For the first month of the season, the story has been the improvement of the Chiefs’ defense — a narrative that continued during Sunday’s victory. Kansas City held the Vikings’ offense — which includes Justin Jefferson, who might be the league’s best wide receiver — to only 20 points.
But according to the Chiefs’ defensive tackle Chris Jones, Minnesota quarterback Kirk Cousins didn’t make it easy for his teammates.
“It’s always a challenge when you’re going against a heck of a quarterback like Kirk Cousins,” Jones told reporters after the game. “No matter how exceptional that offensive line plays, when you have that smartness behind those guys, it tends to get the ball out fast, it tends to call play-action passes, and it forces the D-Line to kind of hold up on their pass rush.
“I think they did a tremendous job on adjusting to what we like to do best — and getting the ball out early. Kudos to those guys.”
Before leaving the game in the fourth quarter with a hamstring injury, the Kansas City secondary held Jefferson to just three receptions for 28 yards.
“They played exceptional today,” declared Jones. “Hats off to those guys. If we had a game ball today, I’d give it to the whole back end. They held their own — especially against a great wide receiver and a heck of a quarterback. Hats off to them.”
Head coach Andy Reid wanted to specifically highlight the work that fourth-year cornerback L’Jarius Sneed had put in against Jefferson.
“What can you say about Sneed?” he asked reporters. “This is the best receiver in the National Football League — or at least one of them, but arguably the best. [Sneed] went toe-to-toe with him tonight. So it was a great job.”
Sneed himself wanted to turn the praise toward his coaches.
“I’ve been preparing all week,” he recalled. “Coach has been installing in me what to do and what not to do. I just come to work and do my work.”
The cornerback was involved in the game’s most controversial moment. Late in the fourth quarter, the Vikings had a chance to tie the score on a fourth-and-12 from the Kansas City 24-yard line. Sneed initially appeared to have been called for pass interference against Vikings receiver Jordan Addison in the end zone. But after discussing the play, officials decided the pass had been uncatchable — and picked up the flag.
“I know it was fourth down,” Sneed said of the play, “and I knew they had to go to the end zone. So, I played off — at the sticks, you know — getting my head back.”
Unsurprisingly, Reid agreed with how the crucial call played out.
“He was just jogging [or] running with him,” the coach argued. “He wasn’t grabbing him or pushing him or anything. That’s how they were: just running down the field. The ball obviously wasn’t catchable. He did a nice job, I thought, shadowing him.
“I thought it was a good call. I think picking the flag up was probably the right thing to do. They communicated, which is all you ask for. It was one guy, so they’re human beings working on it there.”
In spite of their early-season success, the Chiefs’ defenders expect their side of the ball to continue to improve.
“I know we’ve got a lot of work to do,” Sneed reminded his listeners. “We’re still progressing.

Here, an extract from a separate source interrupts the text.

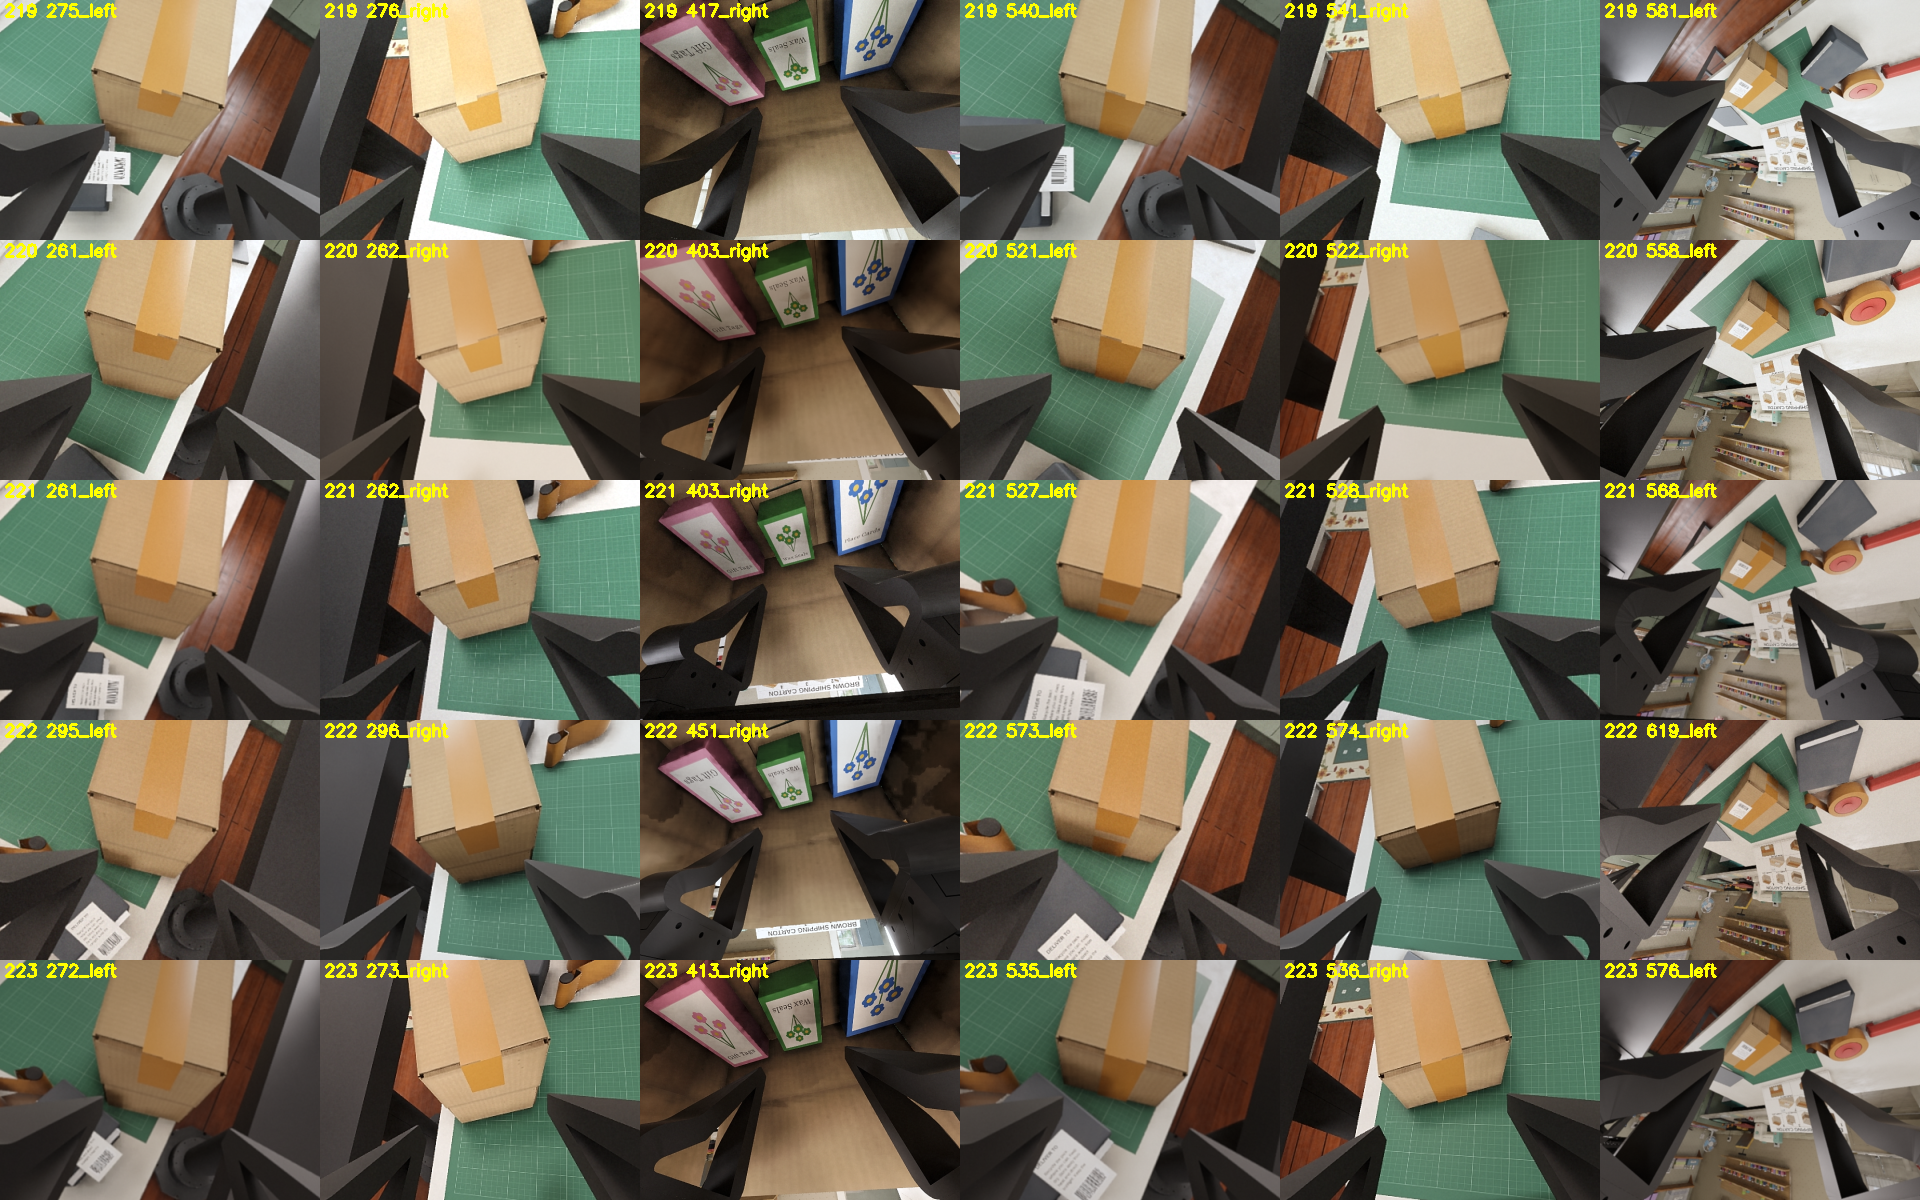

We’re still trying to come together. We’re piecing it together.”
Part of what still needs to be done is reducing penalties. Although the game’s most important call bounced Kansas City’s way, the defense saw yellow laundry throughout the afternoon. On a second-quarter drive that resulted in a Vikings field goal, the defense gave up four first downs via penalty — including a pair by Sneed.
“As a defense, that’s careless mistakes,” he said. “We’ve got to stop the penalties. We hone in on that. Coaches hone in on that as well: eliminate the penalties.”
Jones agrees that the Chiefs’ defense is still working through some things, but is happy with the high number of players contributing.
“It’s still early,” noted the All-Pro defensive tackle. “We’re still building. Getting the chemistry along the D-line still [is] always a challenge. Most importantly, [we’re] getting everyone going.”
Kansas City’s star pass rusher sees a high degree of buy-in for what defensive coordinator Steve Spagnuolo is selling.
“I’m not a DC,” Jones explained. “I’m just a part of [it]; one of 11. Whatever Spags comes up with, he’s been in this game a long time [and] had a lot of success within this defense. We trust [him] — and we try to execute to the best of our ability.”
While neither the Chiefs’ defense or offense is playing perfect ball, Jones sees them as a good complement for one another.
“I think it’s a fair trade,” he said. “We keep them under 20 points, offense scores more than 20 points — and we win the game. If that’s the way it can go all season, then it’s going to be a heck of a season. But I think we can be better on both sides of the ball [and] continue to challenge each other.
“And we’ll see you guys [on] Thursday.”